In http://www.haskell.org/pipermail/template-haskell/2003-February/000021.html Simon Peyton Jones writes:

We claim to allow you to write splices in (a) types and (b) patterns.
I'm very dubious about (b). Consider]
    x = 4
      
    y :: Patt 
    y = [p| ... |]

    f $y = x

Question: where is x bound?  It looks as though x can be bound by the
spliced-in pattern or by the top-level binding.  You can't tell without
knowing what $y expands to.  We argue in our paper against non-top-level
declaration splices because that would lead to ambiguity of exactly this
sort.

It turns out that it's very inconvenient to implement pattern splices in
GHC, for exactly this reason.  We can't figure out the binding structure
till we expand the splice.  We can't expand the splice till typechecking
time.  But the renamer currently fixes the binding structure before type
checking.    Changing this would be a big upheaval.

Conclusion: pattern splices are hard to implement, and dubious from a
programming point of view.  I propose to drop them, for now at least.


Type splices have some similar echoes.  Consider
      
    y :: Type 
    y = [t| a -> a |]

    f :: $y

What is f polymorphic in?   The trouble concerns Haskell's implicit
quantification.  I guess there are three possibilities:

a) $y expands to "a -> a", and that is implicitly universally quantified
to "forall a. a->a".
b) The implicit quantification happens at the [t| ...|] brackets, so
that $y expands to
    "forall a. a->a"
c) $y expands to "a -> a" with no implicit quantification anywhere.

I'm pretty sure that we should adopt (b).  After all, we want a
lexical-scoping rule for TH, so we have to say where 'a' is bound.

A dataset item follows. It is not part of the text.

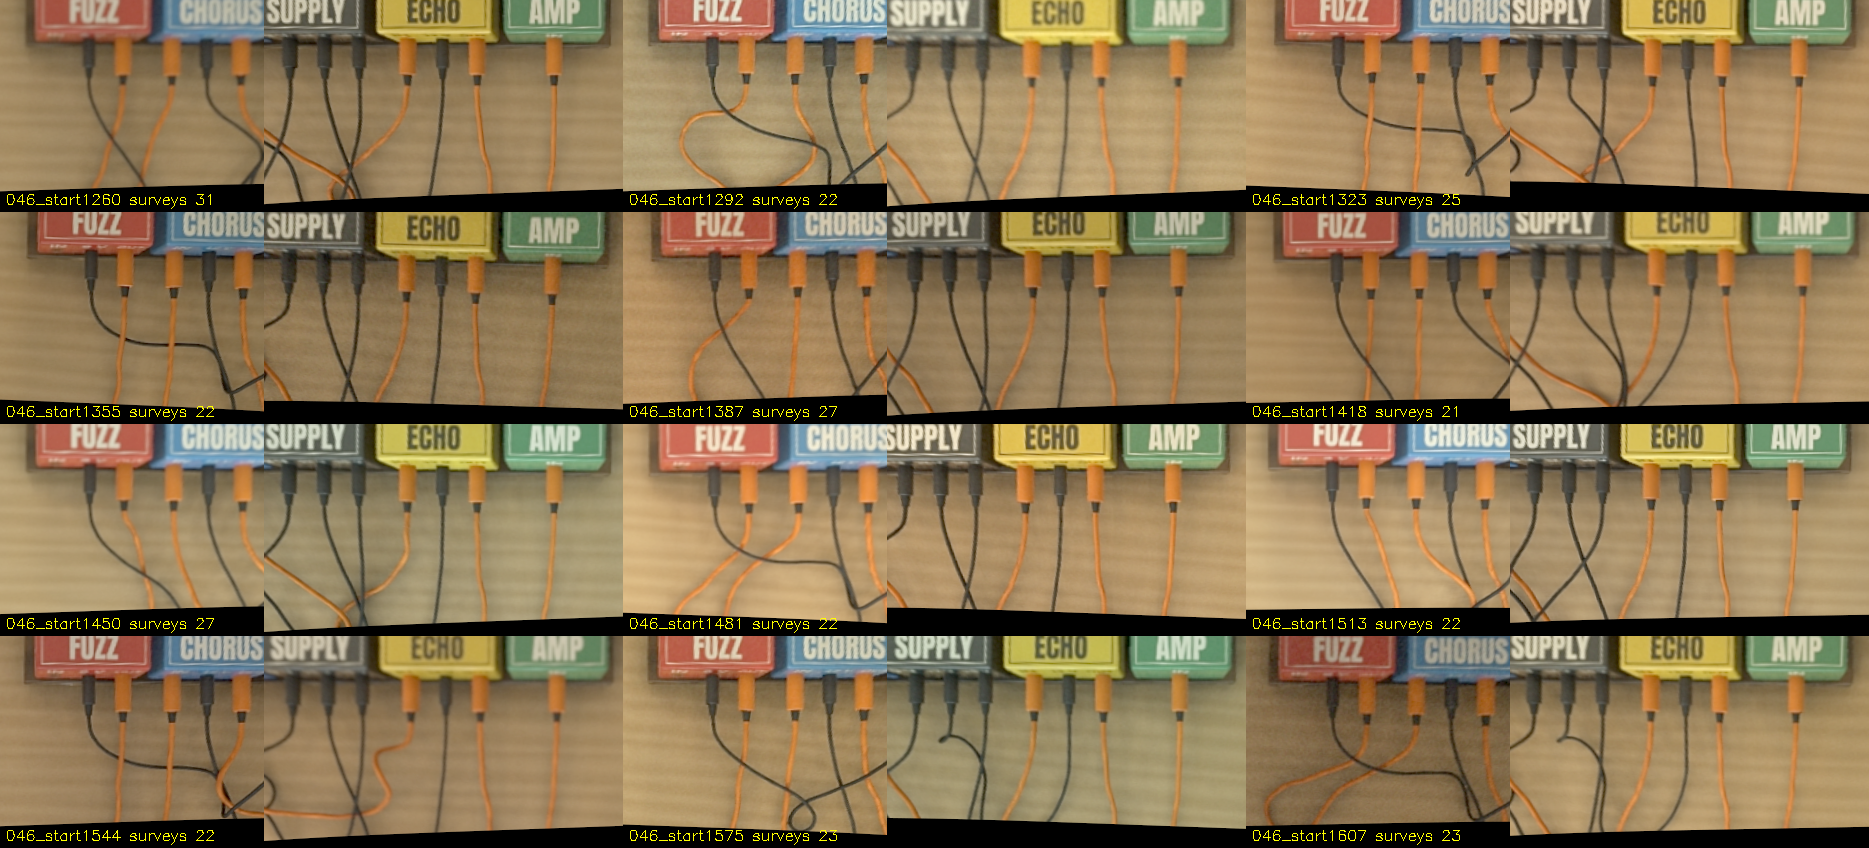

That would still in principle allow
      
    y :: Type
    y = return (Tvar "a" `Arrow` Tvar "a")

Since it's the renamer that does implicit quantification, it'd be quite
awkward to make the implicit quantification at the splice site "see" the
free variables 'a'.

The link with the pattern stuff is this.  If you see
    f :: $y -> b

then what are the implicit for-alls?  My answer: the implicit for-alls
are just for "b", not for any free vars of $y.

Since then, the only solution for pattern splices I recall seeing is

f ${x,z}y = x

which asserts that the splice introduces the set of identifiers {x,z}.